We've looked at the rabbit as a teaching aid, and the orange-red blob is a Mini Bogglin, there's actually a huge bag of them in the stash somewhere, so they will get a proper post one day, but it's not a priority here!
 
This 'doll', I've seen before, that chap who was doing the beach-combing displays of polymer-shite washed up in the West Country had one, less this weird one-piece, clip-over, romper-suit, like this one his was missing its head, so your guess is as good as mine, but numerous enough to be known by some - are you one of them?
 
Manta Force from Bluebird Toys, figures and robots, I think these are the 'bots attached to the sides of one of the larger toys in the range, as they are mostly missing their bottoms (tracked units), as they were interchangeable, in that larger set.
 
Two seasonal house-burglars and a Kinder gnome, I think the one on the left is all new to me/collection, not sure on the gnome, it was a multi-issue line which ran for several years (most of a decade?), so there are a lot to find, and I do have lots about the place, but I haven't brought them all together, or compared them to the Sammler Katalog's, yet!
 
Two Matchbox, late production (Universal) on the left, a Bluebird Havok needing a base on the right, and one of those odd rack-toy 'Walker' pilots we've seen here, along with a Dr.

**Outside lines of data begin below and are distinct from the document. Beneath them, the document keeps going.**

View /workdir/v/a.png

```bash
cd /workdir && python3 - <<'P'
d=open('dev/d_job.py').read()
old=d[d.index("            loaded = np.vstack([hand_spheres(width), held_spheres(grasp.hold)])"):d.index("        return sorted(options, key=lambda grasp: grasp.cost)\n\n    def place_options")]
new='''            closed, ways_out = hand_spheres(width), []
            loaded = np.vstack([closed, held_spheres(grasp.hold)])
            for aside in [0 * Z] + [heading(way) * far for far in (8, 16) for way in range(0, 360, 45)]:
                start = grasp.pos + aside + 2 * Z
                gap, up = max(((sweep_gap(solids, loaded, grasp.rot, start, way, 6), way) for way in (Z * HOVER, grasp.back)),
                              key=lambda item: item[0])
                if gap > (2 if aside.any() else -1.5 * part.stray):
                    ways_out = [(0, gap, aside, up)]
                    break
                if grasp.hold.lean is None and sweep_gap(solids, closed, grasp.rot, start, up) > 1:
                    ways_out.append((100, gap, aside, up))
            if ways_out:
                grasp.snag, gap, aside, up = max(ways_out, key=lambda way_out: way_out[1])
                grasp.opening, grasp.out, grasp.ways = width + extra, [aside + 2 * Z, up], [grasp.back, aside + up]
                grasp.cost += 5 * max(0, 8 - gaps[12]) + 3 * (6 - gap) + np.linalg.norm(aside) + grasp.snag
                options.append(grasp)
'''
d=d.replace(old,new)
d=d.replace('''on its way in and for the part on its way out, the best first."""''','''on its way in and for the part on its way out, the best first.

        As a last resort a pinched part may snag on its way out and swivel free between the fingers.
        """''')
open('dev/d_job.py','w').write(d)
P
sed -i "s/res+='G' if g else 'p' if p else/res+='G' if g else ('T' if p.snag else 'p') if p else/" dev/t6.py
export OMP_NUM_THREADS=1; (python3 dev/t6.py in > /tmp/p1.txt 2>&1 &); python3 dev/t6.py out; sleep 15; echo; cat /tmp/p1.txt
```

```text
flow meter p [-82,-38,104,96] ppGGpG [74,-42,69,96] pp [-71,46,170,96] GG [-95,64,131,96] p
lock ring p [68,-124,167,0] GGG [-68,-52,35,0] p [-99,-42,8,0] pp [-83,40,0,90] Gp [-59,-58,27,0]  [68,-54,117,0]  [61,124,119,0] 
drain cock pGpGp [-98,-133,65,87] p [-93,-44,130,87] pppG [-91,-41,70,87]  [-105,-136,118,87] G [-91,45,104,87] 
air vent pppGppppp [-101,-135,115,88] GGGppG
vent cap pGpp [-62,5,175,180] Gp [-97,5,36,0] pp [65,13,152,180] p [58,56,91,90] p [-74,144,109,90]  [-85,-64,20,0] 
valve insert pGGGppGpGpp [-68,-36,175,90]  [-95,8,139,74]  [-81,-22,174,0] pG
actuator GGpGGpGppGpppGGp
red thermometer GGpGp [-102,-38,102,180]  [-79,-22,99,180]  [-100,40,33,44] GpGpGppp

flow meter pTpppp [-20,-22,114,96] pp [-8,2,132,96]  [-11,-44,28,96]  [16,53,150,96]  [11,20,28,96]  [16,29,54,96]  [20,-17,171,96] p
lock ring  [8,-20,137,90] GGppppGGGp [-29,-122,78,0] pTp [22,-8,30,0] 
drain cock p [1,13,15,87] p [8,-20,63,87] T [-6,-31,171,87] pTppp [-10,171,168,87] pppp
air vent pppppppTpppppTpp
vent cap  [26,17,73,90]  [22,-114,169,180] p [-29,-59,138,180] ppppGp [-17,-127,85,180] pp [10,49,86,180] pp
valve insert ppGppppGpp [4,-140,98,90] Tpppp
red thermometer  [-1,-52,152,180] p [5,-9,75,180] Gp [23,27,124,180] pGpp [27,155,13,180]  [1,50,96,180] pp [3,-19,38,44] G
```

Who viral robot 'Cybermat', actually in a much larger scale, but useful!
 
Two characters from Pif Gadget, the French kid's comic, here manufactured by Brabo, but similar figures were issued by others including Yolanda, a Micky Mouse pencil top and a Donald who looks to be almost certainly Xandria from the Netherlands? He's seen better days and all four could use a clean, but a sample is a sample!
 
Many, many thanks to Chris for all this autumn's fine plunder, he doens't have to do this, and it does all provide answers (the 'Best in Box' for instance) as well as new questions, and with so much to find, it's only the help I get from Chris, Peter, Trevor, John, Adrian, Gareth and co., which helps us all, to get to that ultimate bigger picture.